09
February
2018
|
09:24 PM
America/Chicago

Texas House Bill 13, guiding funded partners with state mental health grants

By Brooke Gillespie, grant development specialist

It is widely known that Texas ranks near the bottom of the list nationally when it comes to mental health spending per capita. During the 85th Texas Legislative Session, however, a momentous move was made to correct this negative trend when House Bill 13 (HB 13) — a bill Methodist Healthcare Ministries supported throughout the session — was passed into law.

As a result of HB 13, the state of Texas will funnel $27.5 million into select mental health programs — over the course of two years — through a matching grant program to support community mental health programs providing services and treatment to individuals experiencing mental illness. A couple key aspects of the bill include greater organizational collaboration and the fact that, at a minimum, 50 percent of those funds will benefit rural communities with populations under 250,000. HB 13 is significant to Methodist Healthcare Ministries given its promise to increase access to mental health, promote organizational collaboration, and potentially aid our own funded partners and the communities we serve.

Because we are a not-for-profit organization with experience as both a grantor and grantee, we understand the challenges nonprofits might face when searching for funding opportunities like HB 13. Whenever possible, we offer funded partners unique insight and guidance on how to secure grant awards from other funders in order to create diverse revenue streams and additional sustainability. (Diversified revenue streams establish credibility and create the potential to attract even more funders because funders see that multiple entities believe in the organization’s cause and efforts.) With HB 13, we didn’t want common constraints — lack of development staff, time, state grant experience, etc.— to keep partners from benefiting from these grant funds to advance mental health care.

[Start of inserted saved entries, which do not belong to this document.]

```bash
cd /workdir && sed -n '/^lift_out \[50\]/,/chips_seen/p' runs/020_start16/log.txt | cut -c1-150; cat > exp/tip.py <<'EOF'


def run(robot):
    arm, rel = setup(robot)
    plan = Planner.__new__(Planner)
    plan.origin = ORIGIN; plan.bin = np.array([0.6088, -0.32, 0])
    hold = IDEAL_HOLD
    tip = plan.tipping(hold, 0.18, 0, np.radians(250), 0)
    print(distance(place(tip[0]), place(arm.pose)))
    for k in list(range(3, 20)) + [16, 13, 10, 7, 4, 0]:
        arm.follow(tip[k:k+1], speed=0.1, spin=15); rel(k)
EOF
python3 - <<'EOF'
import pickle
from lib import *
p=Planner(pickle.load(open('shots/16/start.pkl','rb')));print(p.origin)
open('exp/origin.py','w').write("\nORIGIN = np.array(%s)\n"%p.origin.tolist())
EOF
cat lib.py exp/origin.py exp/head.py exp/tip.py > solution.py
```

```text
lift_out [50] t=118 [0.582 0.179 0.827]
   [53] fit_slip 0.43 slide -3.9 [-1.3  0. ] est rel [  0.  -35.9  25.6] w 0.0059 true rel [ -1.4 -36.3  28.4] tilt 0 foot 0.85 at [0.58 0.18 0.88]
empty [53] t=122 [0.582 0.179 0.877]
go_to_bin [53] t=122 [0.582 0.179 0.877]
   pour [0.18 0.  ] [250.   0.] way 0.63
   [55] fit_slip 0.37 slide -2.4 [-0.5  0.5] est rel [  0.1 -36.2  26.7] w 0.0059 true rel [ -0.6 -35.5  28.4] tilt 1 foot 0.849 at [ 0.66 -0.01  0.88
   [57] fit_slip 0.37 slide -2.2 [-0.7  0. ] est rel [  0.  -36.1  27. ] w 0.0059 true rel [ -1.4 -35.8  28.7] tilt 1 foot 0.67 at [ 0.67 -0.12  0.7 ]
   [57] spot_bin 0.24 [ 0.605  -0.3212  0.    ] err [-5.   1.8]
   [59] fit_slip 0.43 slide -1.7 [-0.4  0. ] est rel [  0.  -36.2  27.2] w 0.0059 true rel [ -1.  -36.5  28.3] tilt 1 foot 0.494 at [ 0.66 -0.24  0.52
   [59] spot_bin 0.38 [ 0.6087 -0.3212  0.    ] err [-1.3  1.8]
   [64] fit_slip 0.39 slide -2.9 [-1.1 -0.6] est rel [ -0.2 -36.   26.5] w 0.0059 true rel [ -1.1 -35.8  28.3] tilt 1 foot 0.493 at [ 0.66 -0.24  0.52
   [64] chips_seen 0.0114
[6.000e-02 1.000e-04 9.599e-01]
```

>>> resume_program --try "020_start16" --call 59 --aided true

So, as soon as the bill passed into law, Methodist Healthcare Ministries sprang into action.

To start, one of our advocacy partners, the Meadows Mental Health Policy Institute, hosted a conference call to provide information about HB 13 to our funded partners. Next, we sought to support those partners in their efforts to apply for HB 13 funding by hosting informational meetings, offering letters of support, maintaining open lines of communication and providing technical assistance to interested organizations to ensure they had the opportunity to apply for funding. Finally, we are continuing to support our funded partners in applying for grants similar to HB 13, because we know that when partners obtain funding outside of Methodist Healthcare Ministries, they open doors to more opportunities and organizational growth. By earning diverse sources of revenue and grants, a funded partner is positioned to expand services to a larger capacity in the communities they serve. This, in turn, contributes to our goal of creating more access to care.

The Texas Health and Human Services Commission (HHSC) implemented HB 13 through two procurements: a competitive Needs and Capacity Assessment distributed to Local Mental Health Authorities (LMHAs) and Local Behavioral Health Authorities (LBHAs), and a competitive Request for Applications (RFA) to be distributed more broadly to solicit applications from both nonprofit organizations and governmental entities. The recipients of the first round of funding were announced Jan. 23. Of the 39 LMHAs in Texas, 25 were selected to receive HB 13 funding — four of which are Methodist Healthcare Ministries partners (Border Region Behavioral Health Center, The Center for Health Care Services, Gulf Bend Center, and MHMR Services for the Concho Valley). Those four, as well as all other organizations selected by the state, will soon enter the negotiation stage to solidify their contracts for their proposed projects. Proposals for the second round of funding were due Jan. 31, and awards will be announced later this year. All projects, independent of which round, will begin in 2018.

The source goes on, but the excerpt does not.